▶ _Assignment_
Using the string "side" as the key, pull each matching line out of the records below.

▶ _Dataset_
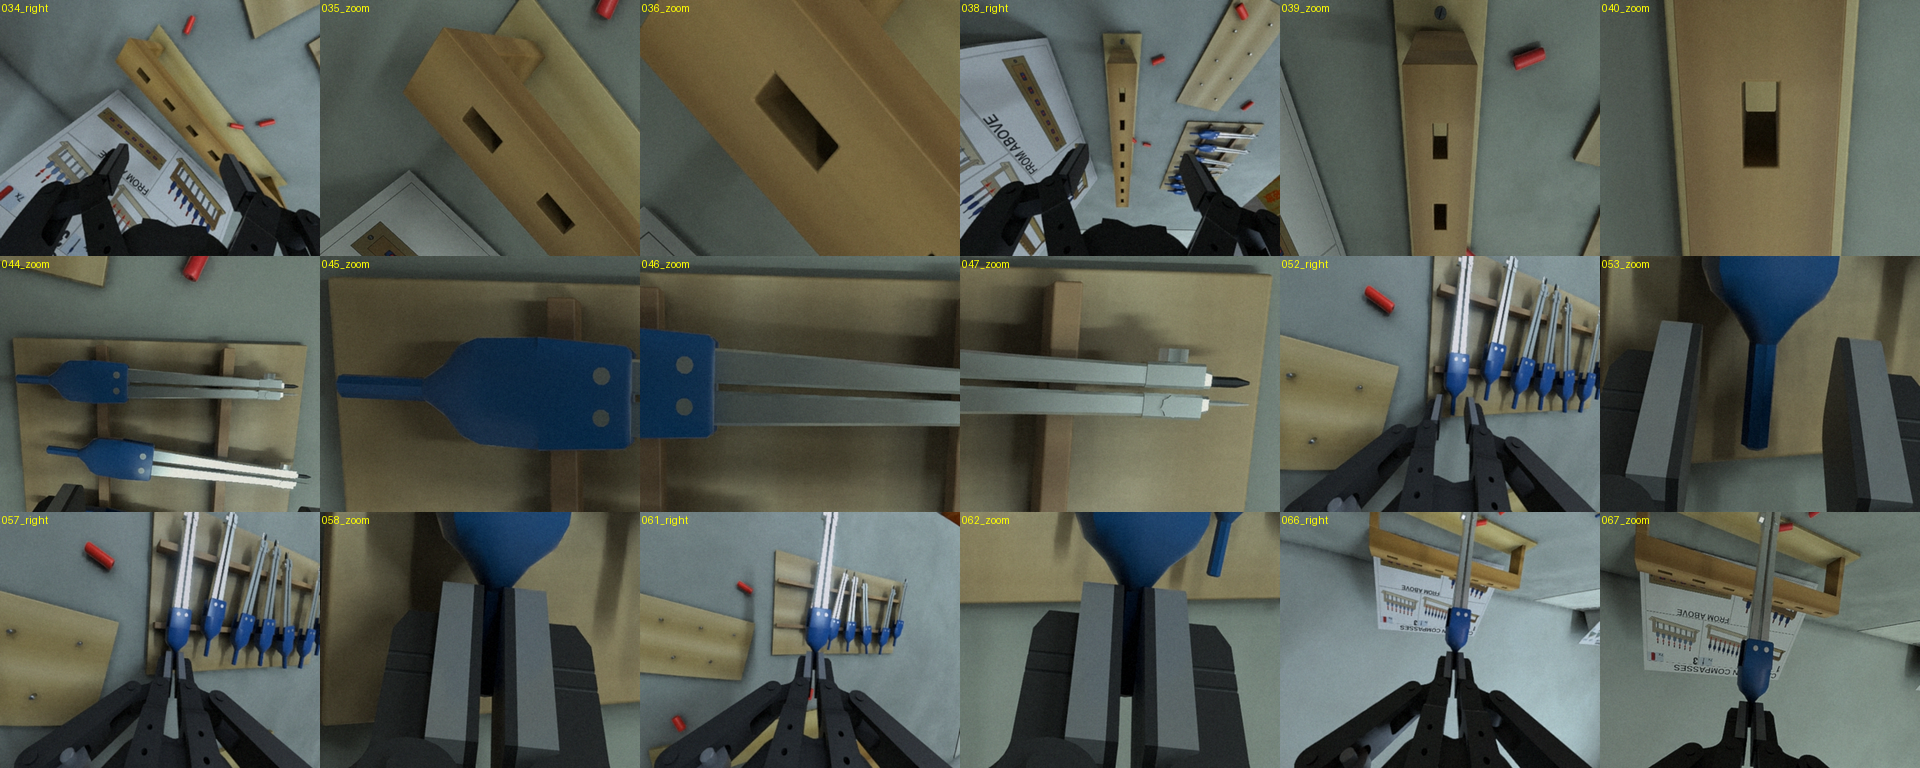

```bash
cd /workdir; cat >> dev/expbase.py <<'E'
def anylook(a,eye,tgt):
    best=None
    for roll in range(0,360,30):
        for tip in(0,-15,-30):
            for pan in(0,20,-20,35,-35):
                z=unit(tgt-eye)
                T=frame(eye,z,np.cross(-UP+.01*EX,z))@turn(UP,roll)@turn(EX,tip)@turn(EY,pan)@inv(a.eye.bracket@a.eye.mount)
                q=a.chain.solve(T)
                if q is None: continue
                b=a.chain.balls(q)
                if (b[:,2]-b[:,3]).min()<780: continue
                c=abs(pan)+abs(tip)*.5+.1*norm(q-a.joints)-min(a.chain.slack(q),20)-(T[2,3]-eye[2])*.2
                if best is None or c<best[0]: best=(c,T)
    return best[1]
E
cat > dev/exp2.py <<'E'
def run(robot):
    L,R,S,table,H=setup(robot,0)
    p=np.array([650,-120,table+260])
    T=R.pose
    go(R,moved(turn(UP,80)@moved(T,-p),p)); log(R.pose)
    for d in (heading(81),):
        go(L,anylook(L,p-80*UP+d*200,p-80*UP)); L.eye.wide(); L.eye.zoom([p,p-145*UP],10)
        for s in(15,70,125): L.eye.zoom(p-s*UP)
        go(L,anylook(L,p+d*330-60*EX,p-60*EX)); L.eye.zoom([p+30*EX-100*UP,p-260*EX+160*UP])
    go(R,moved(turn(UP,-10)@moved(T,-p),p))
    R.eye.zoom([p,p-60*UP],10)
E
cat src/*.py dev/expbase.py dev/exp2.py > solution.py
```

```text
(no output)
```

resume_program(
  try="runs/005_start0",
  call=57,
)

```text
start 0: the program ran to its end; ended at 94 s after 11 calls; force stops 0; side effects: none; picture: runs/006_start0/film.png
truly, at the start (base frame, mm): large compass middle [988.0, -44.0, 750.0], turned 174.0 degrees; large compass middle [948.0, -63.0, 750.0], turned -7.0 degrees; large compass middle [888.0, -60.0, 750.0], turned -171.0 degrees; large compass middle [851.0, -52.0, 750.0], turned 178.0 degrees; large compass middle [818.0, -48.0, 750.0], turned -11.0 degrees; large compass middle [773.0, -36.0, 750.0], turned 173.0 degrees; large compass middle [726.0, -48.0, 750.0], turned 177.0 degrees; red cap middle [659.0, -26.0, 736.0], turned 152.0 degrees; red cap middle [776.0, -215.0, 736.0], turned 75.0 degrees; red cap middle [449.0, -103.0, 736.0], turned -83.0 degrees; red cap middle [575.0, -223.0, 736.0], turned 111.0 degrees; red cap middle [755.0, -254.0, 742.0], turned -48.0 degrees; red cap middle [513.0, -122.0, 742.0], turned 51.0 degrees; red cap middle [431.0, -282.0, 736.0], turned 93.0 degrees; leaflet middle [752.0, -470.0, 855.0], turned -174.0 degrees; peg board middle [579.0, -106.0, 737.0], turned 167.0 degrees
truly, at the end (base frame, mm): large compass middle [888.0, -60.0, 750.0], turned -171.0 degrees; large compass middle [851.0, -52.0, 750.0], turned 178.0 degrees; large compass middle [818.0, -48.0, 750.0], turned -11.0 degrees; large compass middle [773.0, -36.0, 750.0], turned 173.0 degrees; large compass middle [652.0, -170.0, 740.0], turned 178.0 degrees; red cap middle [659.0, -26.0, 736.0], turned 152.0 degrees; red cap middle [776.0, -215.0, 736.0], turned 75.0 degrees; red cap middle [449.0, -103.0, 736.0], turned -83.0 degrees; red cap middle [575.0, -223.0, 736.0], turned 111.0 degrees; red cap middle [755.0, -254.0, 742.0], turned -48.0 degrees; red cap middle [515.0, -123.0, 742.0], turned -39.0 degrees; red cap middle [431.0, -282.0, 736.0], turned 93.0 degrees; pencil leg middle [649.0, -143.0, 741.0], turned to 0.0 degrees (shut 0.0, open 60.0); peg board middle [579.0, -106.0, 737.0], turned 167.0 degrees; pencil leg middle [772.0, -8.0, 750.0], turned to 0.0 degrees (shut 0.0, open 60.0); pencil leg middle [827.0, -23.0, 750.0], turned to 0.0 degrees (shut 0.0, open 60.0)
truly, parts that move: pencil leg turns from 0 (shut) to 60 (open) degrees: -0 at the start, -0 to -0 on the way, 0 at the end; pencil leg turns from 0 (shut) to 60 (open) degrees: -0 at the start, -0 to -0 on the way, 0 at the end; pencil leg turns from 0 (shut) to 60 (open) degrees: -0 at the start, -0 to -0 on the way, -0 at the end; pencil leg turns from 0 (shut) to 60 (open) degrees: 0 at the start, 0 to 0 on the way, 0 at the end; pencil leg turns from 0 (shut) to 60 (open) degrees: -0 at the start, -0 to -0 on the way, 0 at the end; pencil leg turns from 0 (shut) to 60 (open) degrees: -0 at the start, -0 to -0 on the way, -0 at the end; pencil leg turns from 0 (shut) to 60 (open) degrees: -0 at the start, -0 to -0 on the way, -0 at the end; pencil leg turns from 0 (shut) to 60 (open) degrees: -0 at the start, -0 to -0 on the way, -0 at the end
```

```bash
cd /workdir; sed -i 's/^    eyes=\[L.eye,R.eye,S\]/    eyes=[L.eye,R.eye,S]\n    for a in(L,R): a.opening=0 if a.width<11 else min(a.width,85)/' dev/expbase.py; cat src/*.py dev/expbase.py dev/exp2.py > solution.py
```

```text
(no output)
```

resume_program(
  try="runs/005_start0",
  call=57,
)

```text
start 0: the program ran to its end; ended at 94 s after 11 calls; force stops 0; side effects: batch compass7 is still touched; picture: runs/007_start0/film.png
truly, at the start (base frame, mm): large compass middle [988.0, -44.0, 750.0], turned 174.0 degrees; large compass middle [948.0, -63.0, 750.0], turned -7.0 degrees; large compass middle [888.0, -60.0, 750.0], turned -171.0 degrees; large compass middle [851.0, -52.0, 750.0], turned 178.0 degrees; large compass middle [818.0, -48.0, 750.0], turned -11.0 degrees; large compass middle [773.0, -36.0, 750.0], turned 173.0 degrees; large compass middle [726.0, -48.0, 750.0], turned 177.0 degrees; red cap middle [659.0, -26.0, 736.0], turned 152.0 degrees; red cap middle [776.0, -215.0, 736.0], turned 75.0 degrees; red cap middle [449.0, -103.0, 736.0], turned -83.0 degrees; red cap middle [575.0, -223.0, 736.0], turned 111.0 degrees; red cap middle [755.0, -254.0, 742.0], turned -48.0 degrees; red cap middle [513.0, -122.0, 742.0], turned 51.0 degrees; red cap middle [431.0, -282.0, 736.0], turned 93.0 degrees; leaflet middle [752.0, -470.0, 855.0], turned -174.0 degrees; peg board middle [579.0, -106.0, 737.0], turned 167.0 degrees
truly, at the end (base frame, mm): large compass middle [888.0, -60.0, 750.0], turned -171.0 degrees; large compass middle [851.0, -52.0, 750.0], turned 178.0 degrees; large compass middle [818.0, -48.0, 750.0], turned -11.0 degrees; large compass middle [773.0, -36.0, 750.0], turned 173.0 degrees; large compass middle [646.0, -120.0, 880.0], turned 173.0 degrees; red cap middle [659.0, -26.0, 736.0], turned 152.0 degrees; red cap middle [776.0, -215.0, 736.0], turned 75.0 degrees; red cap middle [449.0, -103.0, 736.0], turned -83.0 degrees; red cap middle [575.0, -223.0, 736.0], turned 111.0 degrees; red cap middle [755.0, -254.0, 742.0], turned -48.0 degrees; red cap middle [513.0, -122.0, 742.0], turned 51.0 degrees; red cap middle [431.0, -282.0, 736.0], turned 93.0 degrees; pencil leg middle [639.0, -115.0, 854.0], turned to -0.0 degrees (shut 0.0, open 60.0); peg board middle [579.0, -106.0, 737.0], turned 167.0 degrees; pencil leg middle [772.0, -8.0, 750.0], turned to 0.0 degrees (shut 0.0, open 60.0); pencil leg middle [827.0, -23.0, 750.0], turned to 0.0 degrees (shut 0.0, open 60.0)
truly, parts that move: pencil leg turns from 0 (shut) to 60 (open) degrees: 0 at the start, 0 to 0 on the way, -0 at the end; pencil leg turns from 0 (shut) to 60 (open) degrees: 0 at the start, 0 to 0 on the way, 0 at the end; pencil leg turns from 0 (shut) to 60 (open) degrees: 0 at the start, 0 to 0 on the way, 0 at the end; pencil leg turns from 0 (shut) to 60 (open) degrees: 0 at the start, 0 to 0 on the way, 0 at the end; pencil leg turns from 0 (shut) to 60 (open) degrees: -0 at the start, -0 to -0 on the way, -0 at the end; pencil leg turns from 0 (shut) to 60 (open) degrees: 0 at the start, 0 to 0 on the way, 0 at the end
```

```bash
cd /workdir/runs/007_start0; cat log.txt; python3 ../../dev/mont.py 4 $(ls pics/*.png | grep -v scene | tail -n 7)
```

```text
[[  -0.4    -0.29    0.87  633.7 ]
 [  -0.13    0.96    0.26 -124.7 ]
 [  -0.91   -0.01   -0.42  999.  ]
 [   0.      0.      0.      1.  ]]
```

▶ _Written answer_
start 0: the program ran to its end; ended at 94 s after 11 calls; force stops 0; side effects: none; picture: runs/006_start0/film.png
start 0: the program ran to its end; ended at 94 s after 11 calls; force stops 0; side effects: batch compass7 is still touched; picture: runs/007_start0/film.png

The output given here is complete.